A great way to do experiential deep dives is with a focused trial for a given length of time, such as the famous 30-day trial. When it comes to new experiences, the exterior view looking in is markedly different than the interior view looking out. A temporary trial gives you the opportunity to experience the interior perspective, which is especially valuable when considering lifestyle changes. You can test new habits and possibilities for a short length of time to see how they feel, so you don’t have to overcommit in the dark. This is a great way to give your mind a taste of new experiences, so you can make informed decisions about whether to pursue them long term.

Embrace Intelligent Friends

Our mental standards are heavily influenced by our peer groups.

If your primary peer group has low standards for mental development, this will surely drag you down as well.
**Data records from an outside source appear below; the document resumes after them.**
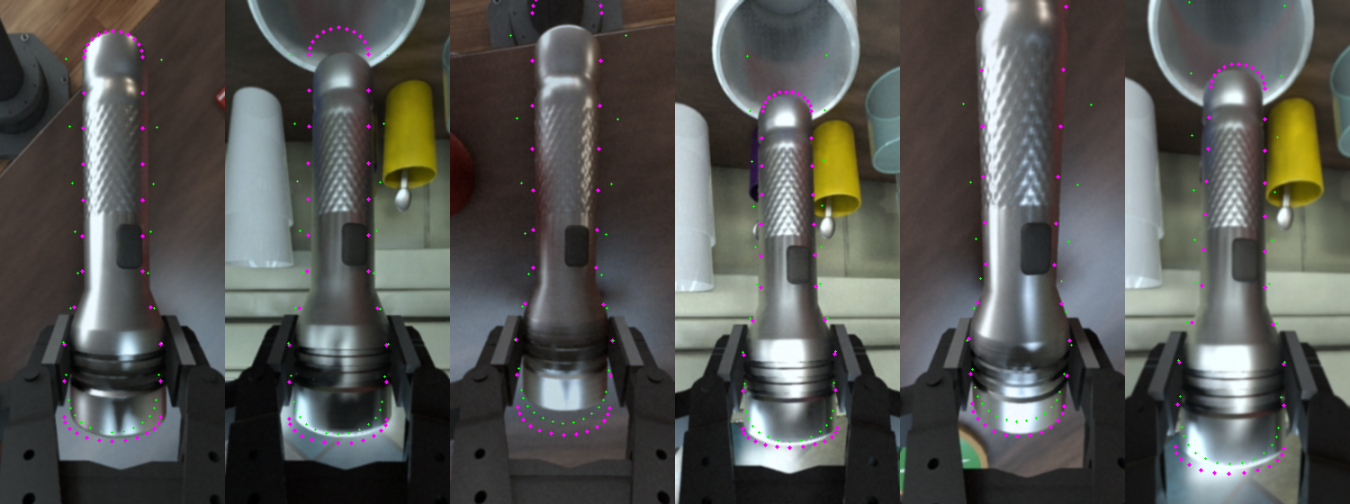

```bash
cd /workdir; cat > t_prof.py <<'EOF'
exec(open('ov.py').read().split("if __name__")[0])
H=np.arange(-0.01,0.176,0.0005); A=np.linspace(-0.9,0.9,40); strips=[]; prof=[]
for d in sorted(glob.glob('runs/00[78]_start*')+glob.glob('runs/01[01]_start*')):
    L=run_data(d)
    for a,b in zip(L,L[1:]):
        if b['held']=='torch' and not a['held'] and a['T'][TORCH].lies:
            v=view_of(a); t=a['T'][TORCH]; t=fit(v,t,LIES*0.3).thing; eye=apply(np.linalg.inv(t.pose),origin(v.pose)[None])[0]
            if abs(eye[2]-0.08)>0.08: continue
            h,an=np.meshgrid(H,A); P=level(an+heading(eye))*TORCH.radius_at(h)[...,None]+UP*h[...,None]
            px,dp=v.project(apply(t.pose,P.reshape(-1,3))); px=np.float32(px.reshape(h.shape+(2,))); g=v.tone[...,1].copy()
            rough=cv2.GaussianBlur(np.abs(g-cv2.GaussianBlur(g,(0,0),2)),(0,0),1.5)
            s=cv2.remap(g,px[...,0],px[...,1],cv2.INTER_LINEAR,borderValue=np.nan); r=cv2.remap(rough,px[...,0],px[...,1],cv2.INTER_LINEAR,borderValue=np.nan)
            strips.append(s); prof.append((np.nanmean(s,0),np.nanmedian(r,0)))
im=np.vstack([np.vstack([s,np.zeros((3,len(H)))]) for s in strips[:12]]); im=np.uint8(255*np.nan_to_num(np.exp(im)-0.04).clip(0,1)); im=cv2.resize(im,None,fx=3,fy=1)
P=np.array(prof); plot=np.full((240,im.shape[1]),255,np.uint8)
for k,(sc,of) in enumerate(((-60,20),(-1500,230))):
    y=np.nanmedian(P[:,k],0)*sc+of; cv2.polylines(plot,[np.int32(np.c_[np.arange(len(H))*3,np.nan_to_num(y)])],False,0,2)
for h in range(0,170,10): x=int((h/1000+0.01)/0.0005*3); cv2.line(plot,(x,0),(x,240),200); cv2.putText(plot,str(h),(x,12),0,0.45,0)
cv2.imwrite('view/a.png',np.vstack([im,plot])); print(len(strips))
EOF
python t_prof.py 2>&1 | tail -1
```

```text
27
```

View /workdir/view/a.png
If you want your mental development to surge ahead in a positive way, perhaps it’s time to release the mentally sluggish peers from your life, and fill your life with bright, clear-minded friends who are constantly learning, growing, and improving their minds.

We seek to earn the respect of peers that we respect. It’s hard to be in a group of avid learners and not become one yourself.
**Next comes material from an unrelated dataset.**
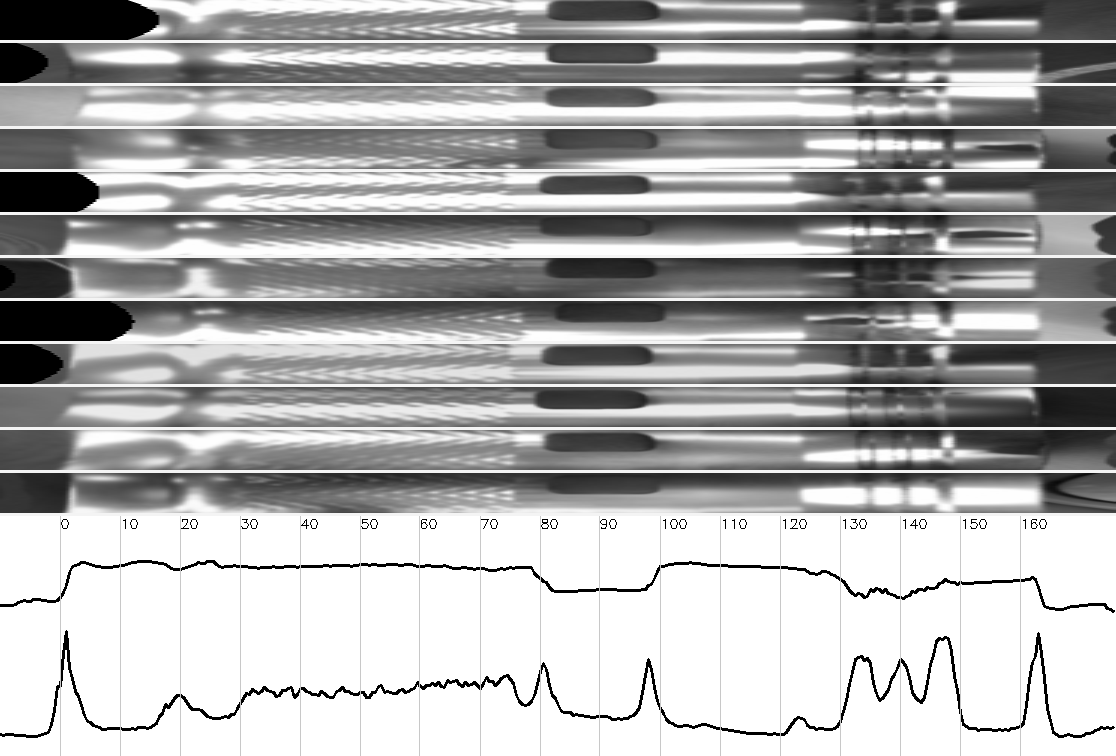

Move towards people who challenge you, who inspire you, and who can be a constant presence in your life preventing you from wallowing in an intellectual wasteland.

Sometimes you can seek out more intelligent people to include in your peer group first, such as by joining a new club, and you’ll gradually reduce the time you spend with the less inspiring connections. But if that approach isn’t readily working for you, it may be because the presence of too many mind-numbing people in your life effectively blocks more intelligent people from wanting to connect with you because they figure your standards are too low. So you may need to reduce some of that social drag (which could be influencing you in ways you don’t even notice) to successfully invite higher quality connections.

I’ve seen this work both ways. It’s rare to see people make significant changes in their lives without also shifting their peer groups. Often the peer group shifts first, and then a bigger personal transformation is made. The higher standards of the new peer group help provide the motivation to make personal changes as well.

Conduct Mind Management Reviews

As a final recommendation, I suggest using your journal to do monthly or quarterly reviews of your current mind management practices. Ask and answer the following questions:

  • How have I been weakening (or poisoning) my mind lately? What do I need to stop doing?
  • What’s the best input I’ve been feeding my mind? How can I increase and improve this input?
  • What’s the worst input I’ve been feeding my mind? How can I reduce or eliminate these sources?
  • What deep dives have I done, and what have I learned from them? What deep dives shall I do next?
  • Who are the most intelligent and inspiring people in my life? How can I spend more time with them?
  • Which people in my life are dragging me down or negatively affecting my standards? How can I reduce their influence?

Treat your mind as a precious resource. Protect it from negative influences. Feed it quality input. Invite it to be influenced by quality people.

The better you consciously manage your mind, the better the quality of your life will be.